The Guadalupe in Yucatan

The cult of the Virgin of Guadalupe only arrived in Yucatan during the second half of the 18th century, and there are few Colonial-era paintings of this advocation surviving in the state. Two Guadalupan canvases of fine quality are housed in Merida Cathedral and in the Conciliar Seminary of Our Lady of the Rosary and St. Ildefonso, a training college for priests located on 18th Street and 17th in the beautiful Itzimná area of Merida. 

Both paintings are signed by the acclaimed artist Miguel Cabrera, and together with the four oils in the main reredos of the church in Tecoh, they comprise the only works signed by this painter so far identified in Yucatan.

For many years, the Guadalupe in the Cathedral, dated 1762, presided over the Chapter House of the ancient church. Since restoration in 2023, it has been in the safekeeping of the Archdiocese. The picture is of medium size and depicts Mary full-length, with her traditional iconography, on a soft green background. 

Meanwhile, the Virgin of Guadalupe in the Conciliar Seminary hangs in the “Manuel Castro Ruiz” room, also called the “Baroque Room”, which is not usually open to the public. It is similar in size to the original image of the Guadalupe which is venerated in the Basilica at Tepeyac. The signature of the artist and the year it was painted can be seen at the bottom left. Pope John Paul II prayed in front of this painting during his stay at the Seminary in August 1993. 

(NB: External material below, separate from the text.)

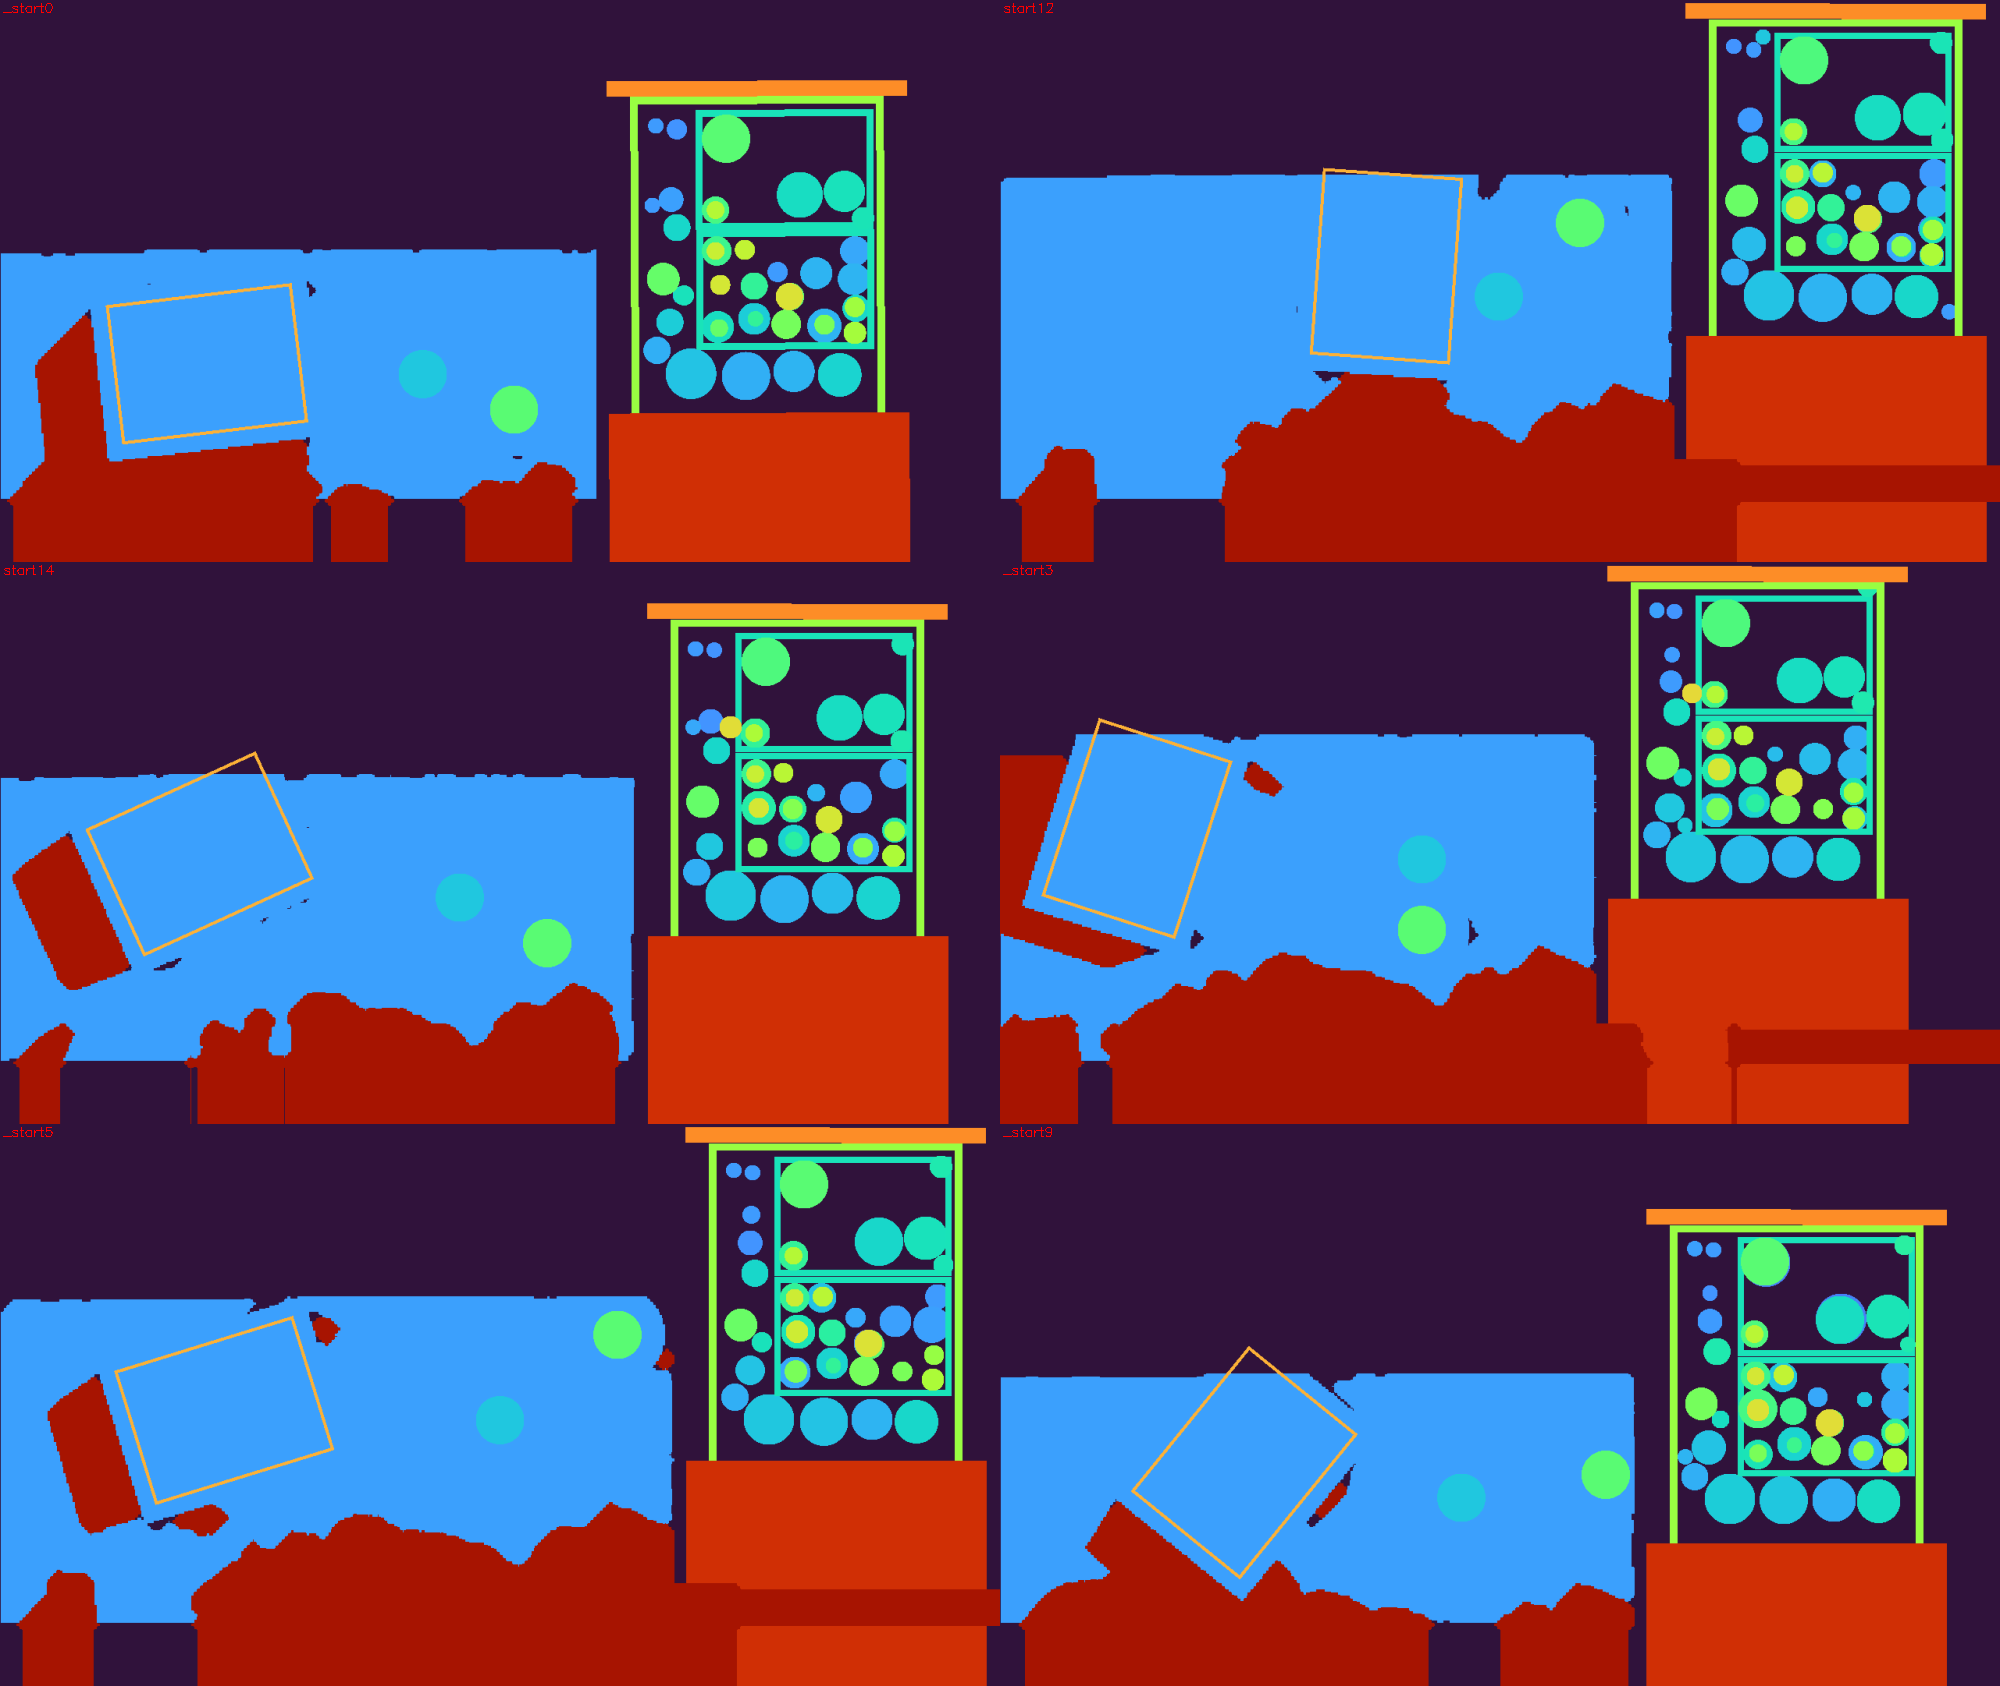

In the interior of the parish church of Our Lady of Lourdes, located on 65th Street, between 36th and 38th in the center of Merida, a third painting of the Virgin of Guadalupe is displayed for public veneration. It was done in oils by the artist Pedro Cardeña Alpuche in the 1950s. 

This 20th-century Yucatecan artist was a restorer, sculptor and painter. For many years he dedicated himself to sacred art, creating works in various churches within the Archdiocese of Yucatan, including the Cathedral. In 1957 he painted the interior of the chapel, now gone, of the Servants of Mary, a congregation of nuns located at that time on 59th Street between 54th and 56th in the city’s Historic Downtown.

In the sacristies of the churches of St. Christopher and St. John the Baptist in Merida, there are other Guadalupan canvases, possibly from the late 18th or early 19th centuries, but they are more homegrown, and of lesser quality that those mentioned above.